Les trois contradictions de Besancenot

Publié le par ledaoen ...




Il y a place en France pour une extrême gauche anticapitaliste qui oscille entre 5 % et 12 % des voix. Si les réformistes font bien leur boulot, s'opposent efficacement et proposent intelligemment, les "communistes révolutionnaires" se situent plutôt dans le bas de la fourchette. Dans le cas contraire, ils peuvent crever leur plafond.

Olivier Besancenot et le Nouveau Parti anticapitaliste (NPA) présentent trois contradictions, qui limitent leur champ d'expansion. Le plus célèbre facteur de France incarne à la fois l'extrême modernité dans son look, sa communication ; et le plus extrême archaïsme dans son projet et son programme. Tout le vieux logiciel trotskiste s'y trouve conservé. Le NPA veut "abolir l'économie de marché". Il ne peut pas gouverner avec les socialistes, car ceux-ci se contentent de vouloir le maîtriser et l'humaniser. Leur nouvelle "proclamation de principe" n'affirme-t-elle pas : "Nous sommes pour une économie sociale et écologique de marché, c'est-à-dire une économie de libre-entreprise régulée par la puissance publique et les partenaires sociaux ?" Horreur et damnation !

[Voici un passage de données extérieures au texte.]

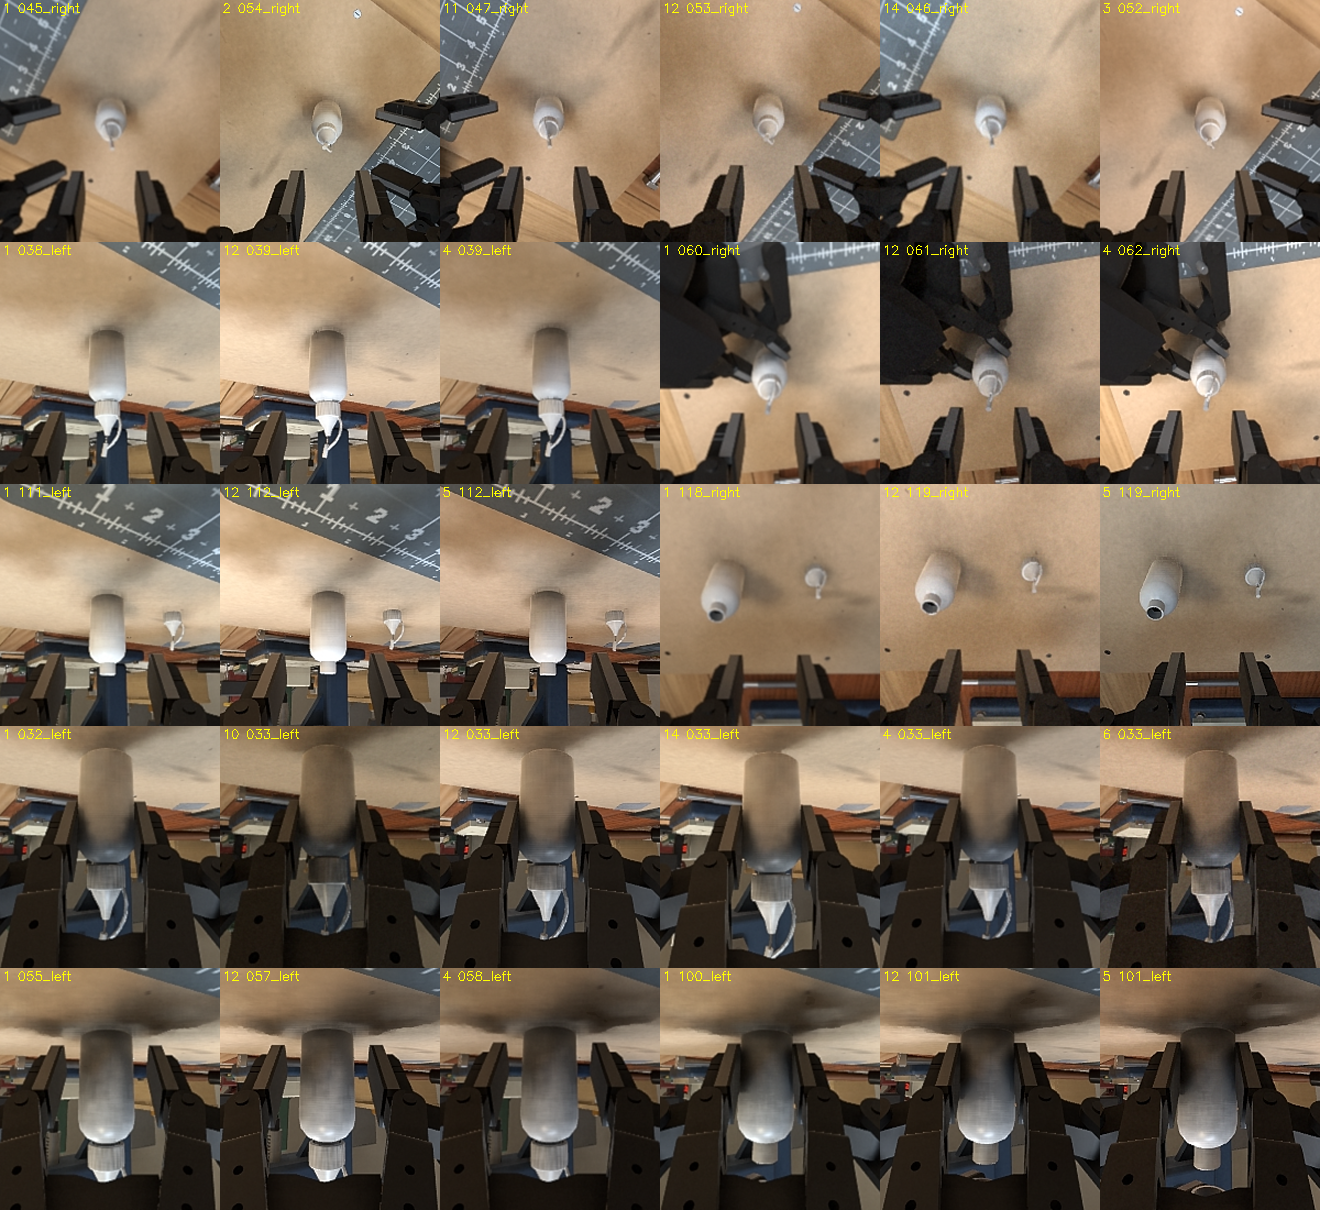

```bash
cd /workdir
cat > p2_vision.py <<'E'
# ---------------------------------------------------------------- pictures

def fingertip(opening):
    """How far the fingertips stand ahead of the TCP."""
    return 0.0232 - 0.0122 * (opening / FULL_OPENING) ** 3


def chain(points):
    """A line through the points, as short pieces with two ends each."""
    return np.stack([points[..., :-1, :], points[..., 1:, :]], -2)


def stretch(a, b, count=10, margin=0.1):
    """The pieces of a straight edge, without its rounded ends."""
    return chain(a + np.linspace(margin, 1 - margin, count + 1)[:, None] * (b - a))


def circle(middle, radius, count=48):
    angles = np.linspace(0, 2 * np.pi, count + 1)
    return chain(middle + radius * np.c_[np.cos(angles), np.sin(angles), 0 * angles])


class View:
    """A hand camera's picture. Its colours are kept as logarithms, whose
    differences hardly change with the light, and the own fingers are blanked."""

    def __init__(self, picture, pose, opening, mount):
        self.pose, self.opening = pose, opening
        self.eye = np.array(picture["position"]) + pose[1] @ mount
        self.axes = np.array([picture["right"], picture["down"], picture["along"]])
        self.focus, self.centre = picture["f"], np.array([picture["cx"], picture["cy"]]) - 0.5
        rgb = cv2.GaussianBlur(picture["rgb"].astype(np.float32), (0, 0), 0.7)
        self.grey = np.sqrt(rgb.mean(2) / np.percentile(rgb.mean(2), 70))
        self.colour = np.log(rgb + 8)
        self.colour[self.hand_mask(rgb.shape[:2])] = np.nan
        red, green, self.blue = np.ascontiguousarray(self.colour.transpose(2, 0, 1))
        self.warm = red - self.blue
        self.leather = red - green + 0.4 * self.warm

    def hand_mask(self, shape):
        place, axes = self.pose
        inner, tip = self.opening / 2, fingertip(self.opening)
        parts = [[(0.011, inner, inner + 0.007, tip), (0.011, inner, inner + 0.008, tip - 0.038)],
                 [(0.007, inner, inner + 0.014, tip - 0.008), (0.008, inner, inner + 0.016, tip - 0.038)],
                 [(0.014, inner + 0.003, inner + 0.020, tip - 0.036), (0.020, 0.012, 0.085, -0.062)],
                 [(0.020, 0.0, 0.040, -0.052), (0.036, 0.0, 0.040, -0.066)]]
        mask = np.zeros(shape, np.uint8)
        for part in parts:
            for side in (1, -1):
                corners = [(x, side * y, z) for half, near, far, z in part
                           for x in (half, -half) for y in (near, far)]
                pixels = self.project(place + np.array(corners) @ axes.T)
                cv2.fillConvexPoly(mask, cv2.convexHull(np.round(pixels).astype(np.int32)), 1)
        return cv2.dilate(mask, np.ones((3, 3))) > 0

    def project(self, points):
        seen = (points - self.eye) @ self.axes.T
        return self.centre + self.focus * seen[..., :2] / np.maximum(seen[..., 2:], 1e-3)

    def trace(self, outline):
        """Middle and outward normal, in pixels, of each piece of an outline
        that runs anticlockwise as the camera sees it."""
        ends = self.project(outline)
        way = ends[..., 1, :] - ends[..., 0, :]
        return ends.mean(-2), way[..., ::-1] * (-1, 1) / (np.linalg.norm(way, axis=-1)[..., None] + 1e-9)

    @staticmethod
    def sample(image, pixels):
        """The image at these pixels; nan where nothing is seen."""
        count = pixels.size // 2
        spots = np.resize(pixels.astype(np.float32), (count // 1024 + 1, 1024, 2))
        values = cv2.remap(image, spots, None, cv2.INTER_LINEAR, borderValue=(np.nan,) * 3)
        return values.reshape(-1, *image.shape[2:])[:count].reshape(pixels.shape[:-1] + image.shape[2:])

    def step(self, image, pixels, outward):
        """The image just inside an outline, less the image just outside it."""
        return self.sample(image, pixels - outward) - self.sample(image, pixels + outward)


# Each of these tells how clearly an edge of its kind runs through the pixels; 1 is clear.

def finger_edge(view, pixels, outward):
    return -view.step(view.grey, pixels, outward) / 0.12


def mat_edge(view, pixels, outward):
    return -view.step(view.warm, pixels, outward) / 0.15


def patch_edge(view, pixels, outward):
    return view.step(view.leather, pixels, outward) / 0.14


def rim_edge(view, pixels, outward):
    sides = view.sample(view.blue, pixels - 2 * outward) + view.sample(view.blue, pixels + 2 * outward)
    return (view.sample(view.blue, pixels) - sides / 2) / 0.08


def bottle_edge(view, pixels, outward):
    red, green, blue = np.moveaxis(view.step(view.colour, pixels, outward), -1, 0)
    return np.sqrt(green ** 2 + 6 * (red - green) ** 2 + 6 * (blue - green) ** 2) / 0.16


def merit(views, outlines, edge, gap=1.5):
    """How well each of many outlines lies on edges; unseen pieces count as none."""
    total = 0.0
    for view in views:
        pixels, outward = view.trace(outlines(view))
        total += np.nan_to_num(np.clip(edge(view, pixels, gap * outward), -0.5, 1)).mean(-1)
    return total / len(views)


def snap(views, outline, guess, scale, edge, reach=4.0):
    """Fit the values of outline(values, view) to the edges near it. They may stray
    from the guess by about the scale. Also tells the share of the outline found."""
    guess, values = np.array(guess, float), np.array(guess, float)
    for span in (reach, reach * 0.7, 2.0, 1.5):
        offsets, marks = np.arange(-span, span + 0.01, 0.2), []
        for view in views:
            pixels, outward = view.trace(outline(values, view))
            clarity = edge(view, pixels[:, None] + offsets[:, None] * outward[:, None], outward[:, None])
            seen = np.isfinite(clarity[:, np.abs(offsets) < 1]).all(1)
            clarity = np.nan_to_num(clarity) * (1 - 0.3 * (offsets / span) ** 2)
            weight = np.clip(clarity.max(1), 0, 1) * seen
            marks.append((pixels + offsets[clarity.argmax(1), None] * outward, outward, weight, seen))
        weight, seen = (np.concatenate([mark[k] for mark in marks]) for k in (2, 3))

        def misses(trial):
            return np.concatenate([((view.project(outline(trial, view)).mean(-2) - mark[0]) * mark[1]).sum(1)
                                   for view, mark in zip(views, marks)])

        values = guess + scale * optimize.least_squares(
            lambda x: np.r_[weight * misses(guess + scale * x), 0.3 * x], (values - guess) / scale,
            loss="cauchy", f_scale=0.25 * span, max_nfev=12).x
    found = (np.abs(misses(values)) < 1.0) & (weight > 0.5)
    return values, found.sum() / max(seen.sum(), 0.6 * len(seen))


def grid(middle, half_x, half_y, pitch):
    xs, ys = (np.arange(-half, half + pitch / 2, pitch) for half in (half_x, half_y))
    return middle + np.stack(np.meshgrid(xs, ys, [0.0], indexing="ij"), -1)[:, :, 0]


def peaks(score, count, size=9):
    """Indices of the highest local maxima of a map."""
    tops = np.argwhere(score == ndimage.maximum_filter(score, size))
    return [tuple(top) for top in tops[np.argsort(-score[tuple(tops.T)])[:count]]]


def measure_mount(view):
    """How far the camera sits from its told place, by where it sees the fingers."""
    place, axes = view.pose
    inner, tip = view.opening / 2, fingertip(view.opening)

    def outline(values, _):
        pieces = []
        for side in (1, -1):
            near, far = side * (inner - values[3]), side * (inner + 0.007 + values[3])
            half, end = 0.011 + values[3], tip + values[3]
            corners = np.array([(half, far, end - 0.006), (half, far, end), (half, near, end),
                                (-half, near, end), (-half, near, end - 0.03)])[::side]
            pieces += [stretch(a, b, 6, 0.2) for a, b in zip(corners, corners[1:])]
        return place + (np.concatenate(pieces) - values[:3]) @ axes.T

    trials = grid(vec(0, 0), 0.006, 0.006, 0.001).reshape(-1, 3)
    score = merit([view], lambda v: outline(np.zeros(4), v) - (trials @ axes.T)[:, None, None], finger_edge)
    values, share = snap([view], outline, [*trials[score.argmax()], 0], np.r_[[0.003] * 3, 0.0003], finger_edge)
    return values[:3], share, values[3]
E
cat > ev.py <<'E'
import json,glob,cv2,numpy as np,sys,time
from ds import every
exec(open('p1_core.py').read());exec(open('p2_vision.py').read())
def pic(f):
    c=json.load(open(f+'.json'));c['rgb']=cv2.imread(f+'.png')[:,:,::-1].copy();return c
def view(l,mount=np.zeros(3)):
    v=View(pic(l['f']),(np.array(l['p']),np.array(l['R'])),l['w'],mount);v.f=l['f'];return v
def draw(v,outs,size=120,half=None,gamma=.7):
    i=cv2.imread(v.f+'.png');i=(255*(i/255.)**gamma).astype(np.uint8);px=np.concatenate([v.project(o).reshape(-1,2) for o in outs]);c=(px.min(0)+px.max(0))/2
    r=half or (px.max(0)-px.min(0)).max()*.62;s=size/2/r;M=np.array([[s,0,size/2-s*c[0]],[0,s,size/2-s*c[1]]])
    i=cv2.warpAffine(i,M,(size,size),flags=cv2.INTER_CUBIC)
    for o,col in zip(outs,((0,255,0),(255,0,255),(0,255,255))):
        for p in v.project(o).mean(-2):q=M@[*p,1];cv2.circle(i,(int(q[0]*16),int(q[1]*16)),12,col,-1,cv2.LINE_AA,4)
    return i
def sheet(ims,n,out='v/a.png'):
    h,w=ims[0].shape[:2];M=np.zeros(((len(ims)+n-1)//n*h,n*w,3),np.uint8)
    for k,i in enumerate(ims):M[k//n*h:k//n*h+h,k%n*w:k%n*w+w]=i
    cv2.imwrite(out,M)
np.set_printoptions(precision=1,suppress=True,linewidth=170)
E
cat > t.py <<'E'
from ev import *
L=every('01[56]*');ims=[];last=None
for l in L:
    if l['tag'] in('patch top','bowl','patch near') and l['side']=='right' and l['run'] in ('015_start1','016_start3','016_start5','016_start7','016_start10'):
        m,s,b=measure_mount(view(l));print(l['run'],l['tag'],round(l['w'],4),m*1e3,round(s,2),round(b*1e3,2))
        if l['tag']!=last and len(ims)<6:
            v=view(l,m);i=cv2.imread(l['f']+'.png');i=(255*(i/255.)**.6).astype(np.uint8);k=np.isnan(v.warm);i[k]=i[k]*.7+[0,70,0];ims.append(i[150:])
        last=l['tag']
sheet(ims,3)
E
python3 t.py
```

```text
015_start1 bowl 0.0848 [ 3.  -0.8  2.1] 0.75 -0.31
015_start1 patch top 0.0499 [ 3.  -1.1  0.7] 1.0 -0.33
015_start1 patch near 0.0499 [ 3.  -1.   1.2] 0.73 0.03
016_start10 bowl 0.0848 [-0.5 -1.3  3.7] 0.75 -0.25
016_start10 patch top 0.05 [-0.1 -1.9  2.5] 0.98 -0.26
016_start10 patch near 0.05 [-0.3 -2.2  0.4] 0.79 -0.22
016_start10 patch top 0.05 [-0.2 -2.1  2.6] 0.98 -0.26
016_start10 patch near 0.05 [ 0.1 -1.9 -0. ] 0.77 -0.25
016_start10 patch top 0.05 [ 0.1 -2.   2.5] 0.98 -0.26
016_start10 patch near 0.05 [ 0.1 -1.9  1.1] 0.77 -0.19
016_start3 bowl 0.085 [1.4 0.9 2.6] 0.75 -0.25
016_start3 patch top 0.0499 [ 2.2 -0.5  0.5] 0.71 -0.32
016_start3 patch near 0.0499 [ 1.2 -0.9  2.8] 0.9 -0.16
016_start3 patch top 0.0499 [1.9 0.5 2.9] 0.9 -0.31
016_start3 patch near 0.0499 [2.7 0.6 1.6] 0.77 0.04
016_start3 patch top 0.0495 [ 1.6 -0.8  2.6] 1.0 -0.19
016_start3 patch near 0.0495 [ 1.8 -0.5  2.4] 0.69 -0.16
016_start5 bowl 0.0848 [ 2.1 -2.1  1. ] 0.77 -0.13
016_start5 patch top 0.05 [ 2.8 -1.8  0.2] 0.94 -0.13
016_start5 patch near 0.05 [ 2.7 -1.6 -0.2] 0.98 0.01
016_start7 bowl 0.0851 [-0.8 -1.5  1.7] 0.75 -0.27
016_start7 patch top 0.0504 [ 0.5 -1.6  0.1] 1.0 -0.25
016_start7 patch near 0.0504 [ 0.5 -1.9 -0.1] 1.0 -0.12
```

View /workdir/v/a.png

Mais si le NPA est contre l'économie de marché, pour quel type d'économie est-il ? La réponse figure noir sur blanc dans les écrits d'Olivier Besancenot : une économie fondée sur la collectivisation "sans indemnité, ni rachat" des entreprises, la régulation centrale de l'activité par le Plan, la gestion des établissements par des directeurs élus et révocables par les salariés.

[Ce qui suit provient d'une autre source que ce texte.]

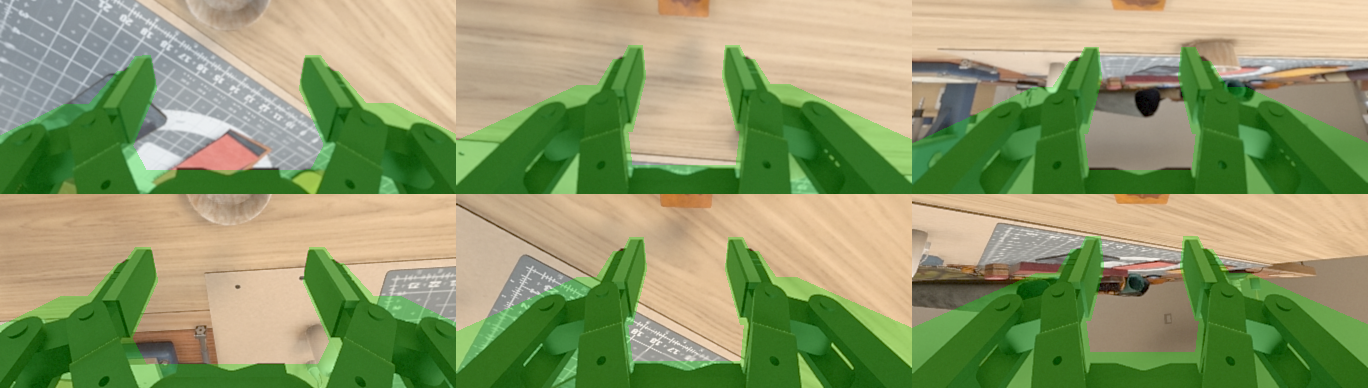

On comprend, dès lors, que le programme du NPA ne s'embarrasse pas de réalisme. Ses principales revendications n'ont pas vocation à être appliquées, mais à exacerber les contradictions du capitalisme et à favoriser la prise de conscience révolutionnaire des salariés. Ce programme propose tout à la fois : l'interdiction "de tous les licenciements", l'augmentation immédiate de tous les salaires de 300 euros net par mois, "la réduction du temps de travail à 32 heures hebdomadaires tout de suite, pour toutes les entreprises, et à 30 heures très rapidement" ;"la réunification de toutes les banques, publiques ou privées, dans un seul et même pôle public", etc.

A ceux qui lui objectent que la constitution d'un tel monopole bancaire risque de mettre les particuliers et les entreprises à la merci du pouvoir, Olivier Besancenot répond qu'il ne s'agira pas d'une banque d'Etat, mais d'un service public géré par ses salariés et ses usagers. Aucun journaliste, malheureusement, n'a la curiosité de lui demander comment fonctionneraient cette auto- et cette cogestion. Ni dans quel état sortirait la société française si on lui appliquait ce remède de cheval.

La principale faiblesse du NPA réside dans l'inconsistance de son programme, qui n'apporte aucune réponse sérieuse pour sortir de la crise et réformer en profondeur nos sociétés. Ces réponses sont de nature sociale-démocrate, non de facture "communiste révolutionnaire". Comme après la crise de 1929, il nous faut un New Deal, écologique et continental, un nouveau modèle de développement et un nouveau type d'économie de marché, non une économie étatisée et administrée. La démocratie directe des conseils de salariés et de citoyens, l'économie étatisée et administrée sont des réponses d'un autre âge. Leur dramatique inefficacité est démontrée.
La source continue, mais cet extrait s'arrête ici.